Serverless computing has been a revolutionary invention. When looking to fast-track the post-COVID-19 movement to the cloud environment, we would prefer to not have to size the resources that we feel our workloads will require.
The serverless technology not only provides the cloud-based resources required, like storage, but it also removes access to these resources after workflows complete processing. Some may describe this as a lazy individual’s platform as a service, but eliminating the need for guessing about providing the precise resource count will save you much hassle nowadays. Anyhow, as with any other technology, serverless computing also has some drawbacks, and we will take a look at some of these here.
If you run a serverless computing function in a VPN (virtual private cloud), then it might just cause a delay or cold start. This is similar to the action of starting Buick, according to individuals of a certain vintage.

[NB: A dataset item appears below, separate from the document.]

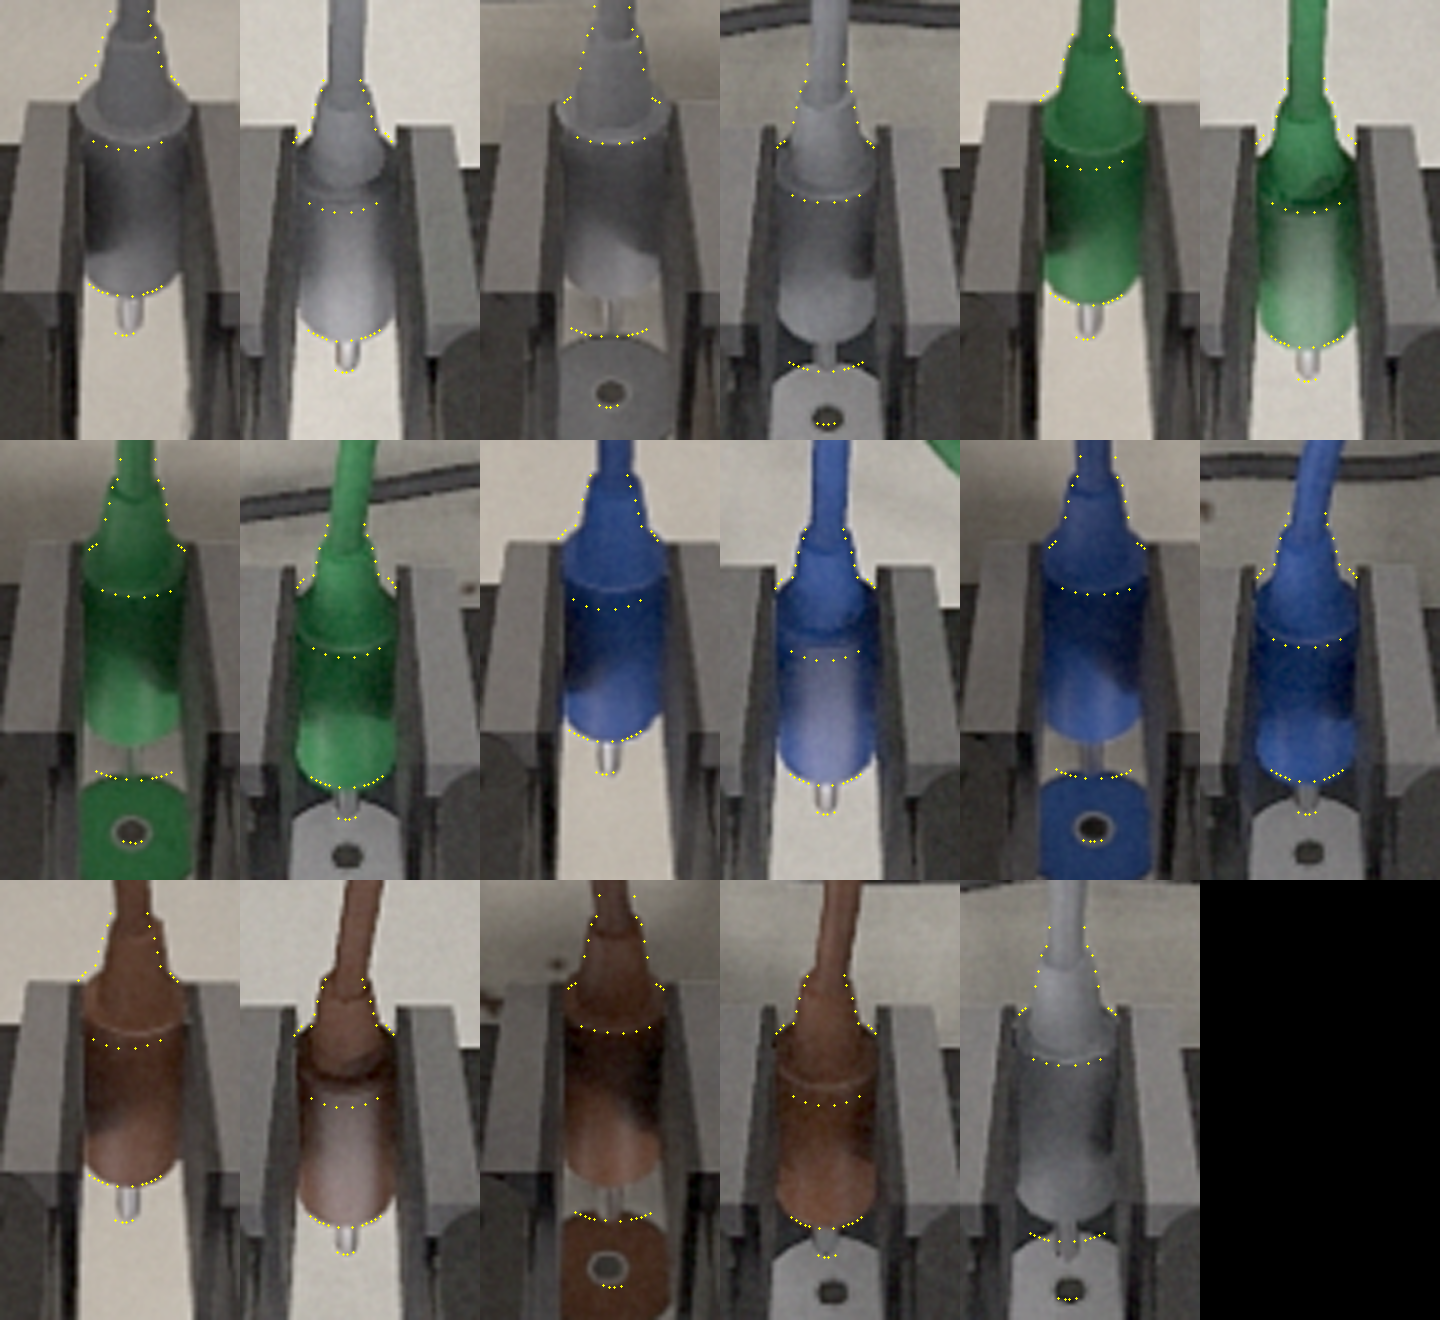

Furthermore, different languages come with their own set of lags. In the event of benchmarking these, you may discover that Java and .Net are the slowest and Python is the quickest. You may utilize tools for analysing the lengths of lag and determining the effect of these on your workflows. In the event you rely on serverless computing, we would recommend utilizing the products mentioned above.
The phrase ‘distance latency’ refers to what extent the function mentioned above is from its end users. We notice that businesses are running the tasks in Asia even as most users hail from the US. Bandwidth may not be thought of as a problem, but the users prefer convenience over utility. Moreover they do not think about the effects, like the administrator being situated in the subcontinent.
The data being situated somewhere different from the central serverless function, which utilizes the data, is a source of one more distance problem. This poor choice is usually based on process distribution through the public cloud. While it may appear great on Microsoft PowerPoint, it is not a pragmatic choice.
Insufficient Runtime Configurations
These configurations tend to be disregarded. There is a pre-set list of compute and memory configs for serverless systems, where things such as memory range between 64 and 3008 megabytes. Central processing units are usually allocated on the basis of the level of memory utilized. A lower computer memory environment is generally more affordable, but a performance-related compromise would be there in the event of the serverless computing provider treating you unfairly in regards to CPU and memory.
There may be several pros to using serverless systems, but you should also think about the cons. Understanding these things pragmatically will let you bypass them successfully.